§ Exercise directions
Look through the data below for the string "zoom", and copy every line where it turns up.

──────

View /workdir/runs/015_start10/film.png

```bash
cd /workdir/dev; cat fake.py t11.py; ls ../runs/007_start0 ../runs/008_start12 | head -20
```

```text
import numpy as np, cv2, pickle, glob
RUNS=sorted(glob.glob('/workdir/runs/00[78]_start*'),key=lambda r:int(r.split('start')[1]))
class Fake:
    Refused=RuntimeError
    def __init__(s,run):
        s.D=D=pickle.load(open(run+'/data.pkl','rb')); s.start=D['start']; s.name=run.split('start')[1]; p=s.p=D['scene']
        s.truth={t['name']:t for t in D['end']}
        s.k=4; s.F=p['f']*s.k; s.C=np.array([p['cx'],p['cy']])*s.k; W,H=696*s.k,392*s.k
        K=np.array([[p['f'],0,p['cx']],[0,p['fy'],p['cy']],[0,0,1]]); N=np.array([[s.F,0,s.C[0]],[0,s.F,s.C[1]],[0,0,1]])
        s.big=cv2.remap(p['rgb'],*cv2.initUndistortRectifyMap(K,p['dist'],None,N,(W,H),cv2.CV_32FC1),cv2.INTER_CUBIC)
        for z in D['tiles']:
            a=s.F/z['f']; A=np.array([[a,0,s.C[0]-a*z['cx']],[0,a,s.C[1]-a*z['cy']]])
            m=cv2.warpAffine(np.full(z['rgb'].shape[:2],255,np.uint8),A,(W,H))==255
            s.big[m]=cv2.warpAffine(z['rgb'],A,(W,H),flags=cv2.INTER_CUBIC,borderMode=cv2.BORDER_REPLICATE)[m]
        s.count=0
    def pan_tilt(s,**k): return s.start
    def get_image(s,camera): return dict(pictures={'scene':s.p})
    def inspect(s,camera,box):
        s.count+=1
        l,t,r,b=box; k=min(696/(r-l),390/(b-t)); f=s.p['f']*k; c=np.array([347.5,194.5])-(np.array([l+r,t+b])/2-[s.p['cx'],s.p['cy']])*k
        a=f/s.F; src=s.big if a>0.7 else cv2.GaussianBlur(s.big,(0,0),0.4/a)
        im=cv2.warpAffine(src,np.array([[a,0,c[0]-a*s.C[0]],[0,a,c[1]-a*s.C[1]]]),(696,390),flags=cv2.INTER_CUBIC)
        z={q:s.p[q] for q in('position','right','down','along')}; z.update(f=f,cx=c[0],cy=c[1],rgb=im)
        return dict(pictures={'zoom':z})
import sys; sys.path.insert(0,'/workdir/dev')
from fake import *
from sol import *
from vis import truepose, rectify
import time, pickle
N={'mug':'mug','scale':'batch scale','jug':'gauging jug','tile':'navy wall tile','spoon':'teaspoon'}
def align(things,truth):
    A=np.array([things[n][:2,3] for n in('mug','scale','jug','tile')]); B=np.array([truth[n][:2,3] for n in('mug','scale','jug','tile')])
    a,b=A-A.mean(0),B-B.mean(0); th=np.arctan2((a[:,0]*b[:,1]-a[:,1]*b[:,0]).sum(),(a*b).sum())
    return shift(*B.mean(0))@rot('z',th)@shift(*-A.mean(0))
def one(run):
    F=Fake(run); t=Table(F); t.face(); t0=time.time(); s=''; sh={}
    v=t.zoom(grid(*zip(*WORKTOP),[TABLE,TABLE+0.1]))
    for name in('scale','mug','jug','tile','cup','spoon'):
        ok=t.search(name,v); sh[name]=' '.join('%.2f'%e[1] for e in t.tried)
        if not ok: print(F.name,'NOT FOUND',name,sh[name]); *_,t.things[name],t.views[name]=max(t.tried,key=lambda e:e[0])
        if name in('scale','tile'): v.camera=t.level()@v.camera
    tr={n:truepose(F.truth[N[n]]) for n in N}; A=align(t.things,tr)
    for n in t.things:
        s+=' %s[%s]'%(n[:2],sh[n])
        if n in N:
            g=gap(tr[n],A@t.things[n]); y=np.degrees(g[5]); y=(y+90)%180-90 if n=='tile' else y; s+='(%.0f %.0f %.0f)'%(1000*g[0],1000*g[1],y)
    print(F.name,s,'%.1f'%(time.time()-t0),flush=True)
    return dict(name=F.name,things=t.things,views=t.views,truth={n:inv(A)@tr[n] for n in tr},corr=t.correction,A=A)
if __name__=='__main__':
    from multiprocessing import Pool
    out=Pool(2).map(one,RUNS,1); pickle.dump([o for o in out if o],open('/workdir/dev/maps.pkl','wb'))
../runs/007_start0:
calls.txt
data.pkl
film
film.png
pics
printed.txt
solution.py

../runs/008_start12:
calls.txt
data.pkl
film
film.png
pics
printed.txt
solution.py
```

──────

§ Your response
        return dict(pictures={'zoom':z})
    v=t.zoom(grid(*zip(*WORKTOP),[TABLE,TABLE+0.1]))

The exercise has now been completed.